Ainsi d’Arminius les ennemis nouveaux
En Flandre étaient martyrs, en Hollande bourreaux.
   D’où vient que, deux cents ans, cette pieuse rage
De nos aïeux grossiers fut l’horrible partage ?
C’est que de la nature on étouffa la voix ;
C’est qu’à sa loi sacrée on ajouta des lois ;
C’est que l’homme, amoureux de son sot esclavage,
Fit, dans ses préjugés, Dieu même à son image.
Nous l’avons fait injuste, emporté, vain, jaloux,
Séducteur, inconstant, barbare comme nous.
   Enfin, grâce en nos jours à la philosophie,
Qui de l’Europe au moins éclaire une partie,
Les mortels, plus instruits, en sont moins inhumains ;
Le fer est émoussé, les bûchers sont éteints.
Mais si le fanatisme était encor le maître,
Que ces feux étouffés seraient prompts à renaître !
On s’est fait, il est vrai, le généreux effort
D’envoyer moins souvent ses frères à la mort ;
On brûle moins d’Hébreux dans les murs de Lisbonne [2] ;
Et même le mouphti, qui rarement raisonne,
Ne dit plus aux chrétiens que le sultan soumet :
« Renonce au vin, barbare, et crois à Mahomet. »
Mais du beau nom de chien ce mouphti nous honore [3] ;
Dans le fond des enfers il nous envoie encore.
Nous le lui rendons bien : nous damnons à la fois
Le peuple circoncis, vainqueur de tant de rois,
Londres, Berlin, Stockholm et Genève : et vous-même
Vous êtes, ô grand roi, compris dans l’anathème.
En vain, par des bienfaits signalant vos beaux jours,
A l’humaine raison vous donnez des secours,

Aux beaux-arts des palais, aux pauvres des asiles,
Vous peuplez les déserts, vous les rendez fertiles ;
De fort savants esprits jurent sur leur salut [4]
Que vous êtes sur terre un fils de Belzébut.
   Les vertus des païens étaient, dit-on, des crimes.

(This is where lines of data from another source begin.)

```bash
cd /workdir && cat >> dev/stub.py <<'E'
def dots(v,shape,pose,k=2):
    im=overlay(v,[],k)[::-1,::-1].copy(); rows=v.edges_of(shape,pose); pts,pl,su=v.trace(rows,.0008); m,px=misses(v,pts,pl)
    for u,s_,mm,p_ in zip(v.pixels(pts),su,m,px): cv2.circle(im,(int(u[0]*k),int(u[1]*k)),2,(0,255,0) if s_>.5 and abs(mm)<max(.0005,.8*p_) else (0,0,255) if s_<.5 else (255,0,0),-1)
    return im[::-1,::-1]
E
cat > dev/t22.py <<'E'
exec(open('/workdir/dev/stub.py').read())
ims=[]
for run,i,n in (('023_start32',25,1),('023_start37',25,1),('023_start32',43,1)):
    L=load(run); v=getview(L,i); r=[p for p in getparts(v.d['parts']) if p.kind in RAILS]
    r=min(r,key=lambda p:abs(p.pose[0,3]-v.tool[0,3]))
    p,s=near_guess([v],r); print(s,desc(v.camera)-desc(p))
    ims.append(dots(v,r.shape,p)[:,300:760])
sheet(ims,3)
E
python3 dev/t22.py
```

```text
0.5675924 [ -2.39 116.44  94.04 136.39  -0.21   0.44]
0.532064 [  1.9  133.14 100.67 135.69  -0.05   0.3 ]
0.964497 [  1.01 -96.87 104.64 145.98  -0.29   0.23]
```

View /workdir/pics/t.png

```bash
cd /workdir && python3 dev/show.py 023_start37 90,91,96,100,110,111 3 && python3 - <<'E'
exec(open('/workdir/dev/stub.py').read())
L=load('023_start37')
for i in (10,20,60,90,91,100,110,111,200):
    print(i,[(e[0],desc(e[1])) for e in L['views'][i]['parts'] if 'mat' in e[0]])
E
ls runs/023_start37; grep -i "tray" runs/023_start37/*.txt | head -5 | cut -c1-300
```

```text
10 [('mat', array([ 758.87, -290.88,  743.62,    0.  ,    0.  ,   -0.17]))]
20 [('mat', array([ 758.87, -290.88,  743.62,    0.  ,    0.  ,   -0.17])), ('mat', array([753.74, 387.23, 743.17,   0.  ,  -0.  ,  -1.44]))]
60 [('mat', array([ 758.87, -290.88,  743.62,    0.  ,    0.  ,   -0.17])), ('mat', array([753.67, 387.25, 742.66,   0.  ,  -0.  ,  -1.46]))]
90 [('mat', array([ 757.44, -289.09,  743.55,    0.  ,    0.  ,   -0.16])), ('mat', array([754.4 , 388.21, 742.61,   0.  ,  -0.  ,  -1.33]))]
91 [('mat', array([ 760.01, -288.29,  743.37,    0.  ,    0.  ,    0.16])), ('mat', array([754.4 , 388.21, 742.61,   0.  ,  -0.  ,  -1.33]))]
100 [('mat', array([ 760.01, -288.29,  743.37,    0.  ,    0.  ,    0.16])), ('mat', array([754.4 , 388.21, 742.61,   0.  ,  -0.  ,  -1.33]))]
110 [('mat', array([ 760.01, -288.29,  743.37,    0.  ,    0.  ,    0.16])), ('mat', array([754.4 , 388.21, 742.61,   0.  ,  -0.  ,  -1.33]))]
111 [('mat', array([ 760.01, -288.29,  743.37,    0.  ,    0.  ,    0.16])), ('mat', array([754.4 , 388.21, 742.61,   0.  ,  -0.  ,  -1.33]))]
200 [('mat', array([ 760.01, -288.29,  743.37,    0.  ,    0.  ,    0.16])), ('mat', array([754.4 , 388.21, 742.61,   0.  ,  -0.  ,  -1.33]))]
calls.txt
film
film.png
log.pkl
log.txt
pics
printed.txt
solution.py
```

Rigueur impitoyable ! odieuses maximes !
Gazetier clandestin dont la plate âcreté
Damne le genre humain de pleine autorité,
Tu vois d’un oeil ravi les mortels, tes semblables,
Pétris des mains de Dieu pour le plaisir des diables.
N’es-tu pas satisfait de condamner au feu
Nos meilleurs citoyens, Montaigne et Montesquieu ?
Penses-tu que Socrate et le juste Aristide,
Solon, qui fut des Grecs et l’exemple et le guide ;
Penses-tu que Trajan, Marc-Aurèle, Titus,
Noms chéris, noms sacrés, que tu n’as jamais lus,
Aux fureurs des démons sont livrés en partage
Par le Dieu bienfaisant dont ils étaient l’image ;
Et que tu seras, toi, de rayons couronné,
D’un choeur de chérubins au ciel environné,
Pour avoir quelque temps, chargé d’une besace,
Dormi dans l’ignorance et croupi dans la crasse ?
Sois sauvé, j’y consens ; mais l’immortel Newton,
Mais le savant Leibnitz, et le sage Addison,
Et ce Locke, en un mot, dont la main courageuse [5]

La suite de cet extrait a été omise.